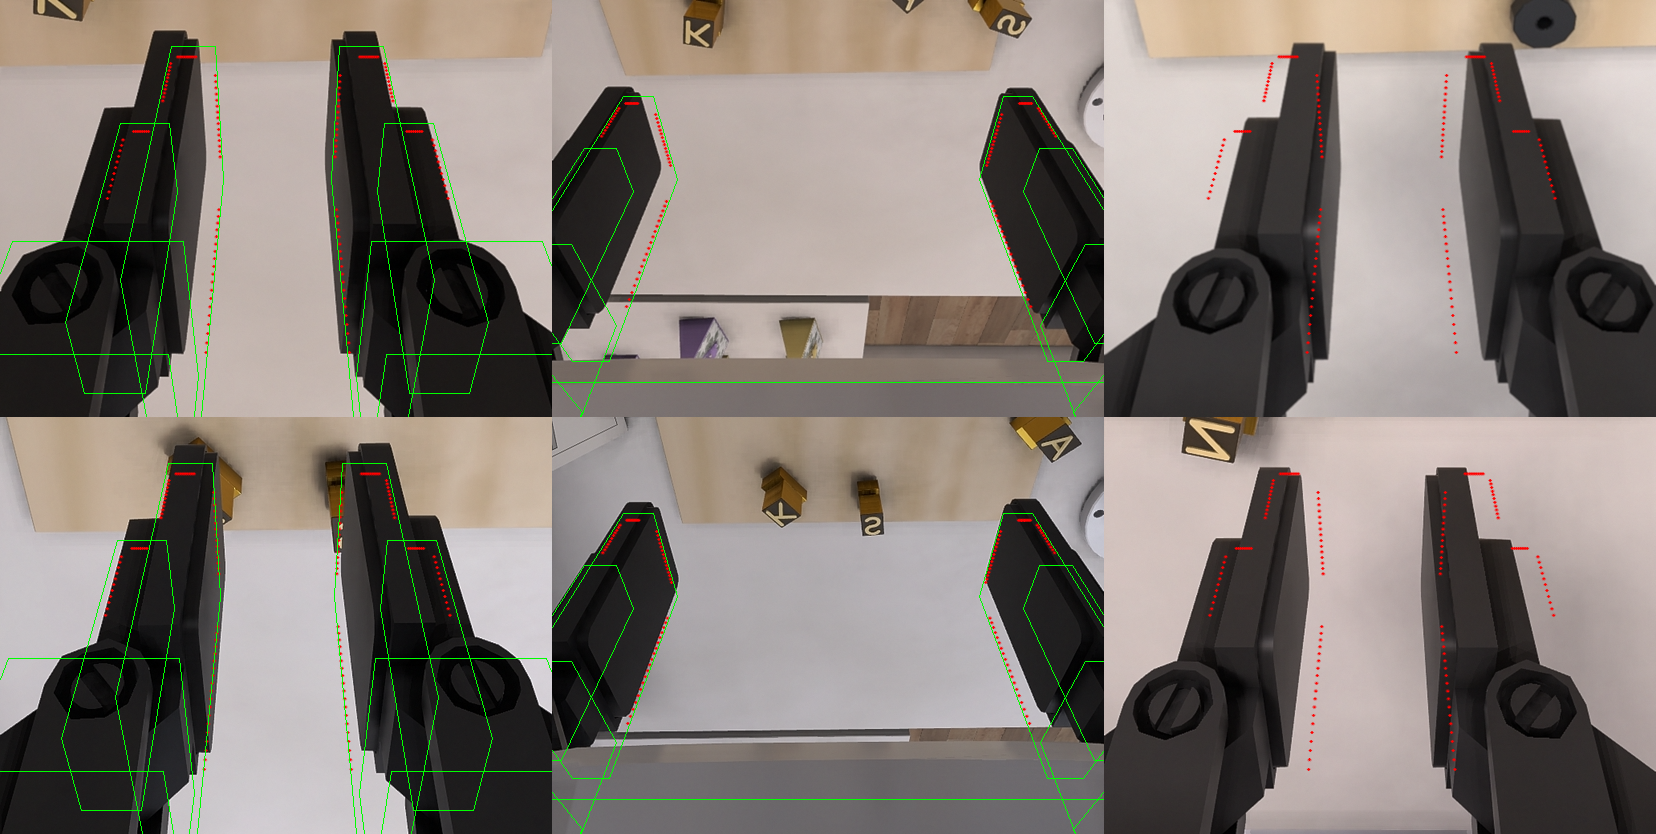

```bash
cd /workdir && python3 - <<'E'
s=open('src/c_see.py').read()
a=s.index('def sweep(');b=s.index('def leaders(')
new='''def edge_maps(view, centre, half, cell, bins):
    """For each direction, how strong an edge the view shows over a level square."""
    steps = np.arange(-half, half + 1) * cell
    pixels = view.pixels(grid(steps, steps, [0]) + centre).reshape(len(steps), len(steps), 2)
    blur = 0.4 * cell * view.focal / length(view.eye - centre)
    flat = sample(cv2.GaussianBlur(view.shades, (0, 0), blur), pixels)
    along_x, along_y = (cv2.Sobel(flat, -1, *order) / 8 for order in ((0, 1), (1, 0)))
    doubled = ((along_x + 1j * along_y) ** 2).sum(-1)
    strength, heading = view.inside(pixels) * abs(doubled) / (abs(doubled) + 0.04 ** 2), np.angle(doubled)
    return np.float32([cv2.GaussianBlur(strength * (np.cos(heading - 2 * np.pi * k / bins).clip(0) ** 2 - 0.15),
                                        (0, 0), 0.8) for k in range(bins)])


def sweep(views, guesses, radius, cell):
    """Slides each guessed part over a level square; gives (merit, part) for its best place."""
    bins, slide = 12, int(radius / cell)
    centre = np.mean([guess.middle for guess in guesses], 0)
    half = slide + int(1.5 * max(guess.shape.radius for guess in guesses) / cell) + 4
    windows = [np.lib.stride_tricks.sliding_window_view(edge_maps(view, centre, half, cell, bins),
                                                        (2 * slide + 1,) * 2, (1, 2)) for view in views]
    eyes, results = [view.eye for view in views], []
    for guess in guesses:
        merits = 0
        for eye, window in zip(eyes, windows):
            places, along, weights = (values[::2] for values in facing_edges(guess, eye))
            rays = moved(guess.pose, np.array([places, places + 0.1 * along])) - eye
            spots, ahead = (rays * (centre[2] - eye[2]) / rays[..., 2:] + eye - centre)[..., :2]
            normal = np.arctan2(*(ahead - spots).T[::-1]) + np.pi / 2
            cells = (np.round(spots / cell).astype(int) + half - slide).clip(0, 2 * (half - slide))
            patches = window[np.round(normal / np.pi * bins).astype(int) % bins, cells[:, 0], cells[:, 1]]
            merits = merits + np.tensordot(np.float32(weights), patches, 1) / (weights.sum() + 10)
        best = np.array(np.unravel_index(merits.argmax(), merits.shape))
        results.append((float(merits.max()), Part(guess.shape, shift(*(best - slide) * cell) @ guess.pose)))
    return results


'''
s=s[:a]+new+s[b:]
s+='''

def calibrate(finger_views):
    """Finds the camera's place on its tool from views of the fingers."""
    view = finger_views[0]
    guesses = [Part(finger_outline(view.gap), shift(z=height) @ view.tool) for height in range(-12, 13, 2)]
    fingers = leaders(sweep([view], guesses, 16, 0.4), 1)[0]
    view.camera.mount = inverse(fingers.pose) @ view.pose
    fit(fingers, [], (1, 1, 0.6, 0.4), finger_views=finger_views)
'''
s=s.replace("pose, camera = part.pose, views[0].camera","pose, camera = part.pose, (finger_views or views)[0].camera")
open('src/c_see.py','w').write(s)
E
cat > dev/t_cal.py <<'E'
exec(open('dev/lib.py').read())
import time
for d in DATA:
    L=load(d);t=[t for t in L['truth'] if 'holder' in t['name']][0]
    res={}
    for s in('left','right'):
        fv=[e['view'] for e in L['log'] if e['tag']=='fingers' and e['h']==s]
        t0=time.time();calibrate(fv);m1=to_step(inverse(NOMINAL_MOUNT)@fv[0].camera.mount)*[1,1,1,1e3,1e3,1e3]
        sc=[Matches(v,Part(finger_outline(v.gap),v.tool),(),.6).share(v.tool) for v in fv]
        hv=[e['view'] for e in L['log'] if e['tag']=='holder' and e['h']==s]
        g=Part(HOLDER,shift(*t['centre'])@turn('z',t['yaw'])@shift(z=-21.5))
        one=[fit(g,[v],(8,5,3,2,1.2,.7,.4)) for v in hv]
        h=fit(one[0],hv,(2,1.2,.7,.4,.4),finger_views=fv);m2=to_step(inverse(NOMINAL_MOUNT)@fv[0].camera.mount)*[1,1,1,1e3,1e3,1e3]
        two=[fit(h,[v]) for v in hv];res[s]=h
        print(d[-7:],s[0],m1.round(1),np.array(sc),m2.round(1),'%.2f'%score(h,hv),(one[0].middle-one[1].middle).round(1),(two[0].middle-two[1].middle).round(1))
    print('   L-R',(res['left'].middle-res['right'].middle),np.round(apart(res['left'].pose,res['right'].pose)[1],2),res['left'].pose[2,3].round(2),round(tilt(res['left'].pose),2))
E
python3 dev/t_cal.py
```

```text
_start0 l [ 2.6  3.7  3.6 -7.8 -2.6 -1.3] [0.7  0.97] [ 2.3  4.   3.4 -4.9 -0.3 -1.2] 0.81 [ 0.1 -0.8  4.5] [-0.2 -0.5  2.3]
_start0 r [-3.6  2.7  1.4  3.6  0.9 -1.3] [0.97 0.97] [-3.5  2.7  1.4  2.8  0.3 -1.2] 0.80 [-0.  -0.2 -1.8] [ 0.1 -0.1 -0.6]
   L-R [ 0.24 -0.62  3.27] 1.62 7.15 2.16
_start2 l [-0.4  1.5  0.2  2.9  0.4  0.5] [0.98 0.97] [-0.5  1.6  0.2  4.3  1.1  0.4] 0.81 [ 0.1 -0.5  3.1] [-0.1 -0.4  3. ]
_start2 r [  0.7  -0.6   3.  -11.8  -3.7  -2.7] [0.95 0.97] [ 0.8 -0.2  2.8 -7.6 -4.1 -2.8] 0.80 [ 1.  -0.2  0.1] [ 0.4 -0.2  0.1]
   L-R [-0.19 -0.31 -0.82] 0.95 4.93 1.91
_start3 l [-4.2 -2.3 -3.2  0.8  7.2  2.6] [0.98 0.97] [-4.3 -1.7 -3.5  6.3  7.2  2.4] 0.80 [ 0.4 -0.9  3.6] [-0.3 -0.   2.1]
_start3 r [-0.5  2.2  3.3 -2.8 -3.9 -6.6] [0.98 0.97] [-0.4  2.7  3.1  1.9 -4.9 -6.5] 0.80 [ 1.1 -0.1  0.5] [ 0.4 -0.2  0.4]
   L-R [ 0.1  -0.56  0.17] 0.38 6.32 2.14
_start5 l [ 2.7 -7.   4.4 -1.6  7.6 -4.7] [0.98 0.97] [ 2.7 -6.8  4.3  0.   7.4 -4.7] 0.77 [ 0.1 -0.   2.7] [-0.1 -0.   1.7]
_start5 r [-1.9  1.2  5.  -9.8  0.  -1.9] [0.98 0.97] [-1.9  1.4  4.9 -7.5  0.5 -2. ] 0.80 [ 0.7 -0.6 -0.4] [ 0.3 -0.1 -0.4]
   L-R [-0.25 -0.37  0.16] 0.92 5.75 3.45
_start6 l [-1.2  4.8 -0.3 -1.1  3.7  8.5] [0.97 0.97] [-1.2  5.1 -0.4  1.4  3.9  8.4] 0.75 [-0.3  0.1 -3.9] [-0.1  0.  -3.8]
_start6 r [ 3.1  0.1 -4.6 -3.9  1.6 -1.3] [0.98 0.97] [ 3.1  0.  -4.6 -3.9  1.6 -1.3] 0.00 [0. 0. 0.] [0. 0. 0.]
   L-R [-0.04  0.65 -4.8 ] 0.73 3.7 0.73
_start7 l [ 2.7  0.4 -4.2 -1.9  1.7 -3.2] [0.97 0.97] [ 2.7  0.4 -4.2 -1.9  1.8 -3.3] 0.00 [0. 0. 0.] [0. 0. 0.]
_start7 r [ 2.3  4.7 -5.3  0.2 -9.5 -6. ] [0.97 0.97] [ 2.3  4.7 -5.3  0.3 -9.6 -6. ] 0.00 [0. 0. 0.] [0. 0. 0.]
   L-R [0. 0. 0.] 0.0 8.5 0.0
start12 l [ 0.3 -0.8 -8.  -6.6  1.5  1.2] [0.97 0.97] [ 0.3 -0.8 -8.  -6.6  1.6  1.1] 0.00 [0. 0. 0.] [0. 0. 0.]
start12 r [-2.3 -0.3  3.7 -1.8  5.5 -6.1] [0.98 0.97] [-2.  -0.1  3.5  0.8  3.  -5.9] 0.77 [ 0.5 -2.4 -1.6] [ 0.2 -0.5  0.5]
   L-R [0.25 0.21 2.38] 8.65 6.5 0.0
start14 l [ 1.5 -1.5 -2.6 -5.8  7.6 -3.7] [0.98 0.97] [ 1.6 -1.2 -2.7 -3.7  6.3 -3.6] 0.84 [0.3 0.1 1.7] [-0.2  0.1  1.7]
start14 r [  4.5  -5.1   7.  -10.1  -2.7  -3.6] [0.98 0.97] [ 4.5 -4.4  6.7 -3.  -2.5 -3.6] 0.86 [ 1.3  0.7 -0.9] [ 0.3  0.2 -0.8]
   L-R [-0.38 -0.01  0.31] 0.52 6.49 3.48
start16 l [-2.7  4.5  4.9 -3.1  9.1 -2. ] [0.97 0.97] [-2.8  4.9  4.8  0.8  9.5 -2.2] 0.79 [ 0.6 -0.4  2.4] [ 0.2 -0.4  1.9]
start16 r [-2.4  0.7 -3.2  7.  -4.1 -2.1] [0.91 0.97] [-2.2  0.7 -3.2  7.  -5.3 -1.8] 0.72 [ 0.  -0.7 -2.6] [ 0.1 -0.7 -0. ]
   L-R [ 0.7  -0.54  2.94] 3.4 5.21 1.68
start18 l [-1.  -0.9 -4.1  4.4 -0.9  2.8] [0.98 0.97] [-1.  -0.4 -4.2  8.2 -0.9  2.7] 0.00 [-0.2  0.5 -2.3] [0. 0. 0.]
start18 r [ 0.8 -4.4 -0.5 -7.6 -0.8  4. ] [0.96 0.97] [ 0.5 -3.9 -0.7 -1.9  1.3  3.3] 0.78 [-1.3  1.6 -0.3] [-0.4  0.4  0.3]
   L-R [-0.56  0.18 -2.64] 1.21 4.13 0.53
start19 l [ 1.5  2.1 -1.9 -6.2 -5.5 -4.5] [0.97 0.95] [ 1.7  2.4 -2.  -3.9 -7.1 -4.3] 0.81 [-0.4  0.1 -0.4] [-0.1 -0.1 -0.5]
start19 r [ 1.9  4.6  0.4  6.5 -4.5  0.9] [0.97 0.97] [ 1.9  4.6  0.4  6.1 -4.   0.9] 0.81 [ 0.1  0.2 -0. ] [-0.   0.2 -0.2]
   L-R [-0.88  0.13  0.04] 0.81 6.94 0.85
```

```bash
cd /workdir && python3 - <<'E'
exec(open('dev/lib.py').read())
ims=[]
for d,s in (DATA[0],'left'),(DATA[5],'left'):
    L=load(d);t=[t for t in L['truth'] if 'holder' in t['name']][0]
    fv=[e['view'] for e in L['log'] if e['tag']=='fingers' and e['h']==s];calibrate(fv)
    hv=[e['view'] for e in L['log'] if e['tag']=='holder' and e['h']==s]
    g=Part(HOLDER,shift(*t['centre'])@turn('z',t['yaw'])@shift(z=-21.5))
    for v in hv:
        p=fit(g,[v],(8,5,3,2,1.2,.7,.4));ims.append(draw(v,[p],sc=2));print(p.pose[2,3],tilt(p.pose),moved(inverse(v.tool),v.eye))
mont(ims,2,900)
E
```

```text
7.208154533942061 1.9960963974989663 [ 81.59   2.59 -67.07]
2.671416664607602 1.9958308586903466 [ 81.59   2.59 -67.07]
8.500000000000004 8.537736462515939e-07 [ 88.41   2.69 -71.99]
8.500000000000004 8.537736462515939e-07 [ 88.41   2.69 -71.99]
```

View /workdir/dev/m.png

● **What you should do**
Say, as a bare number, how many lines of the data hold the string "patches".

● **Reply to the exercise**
2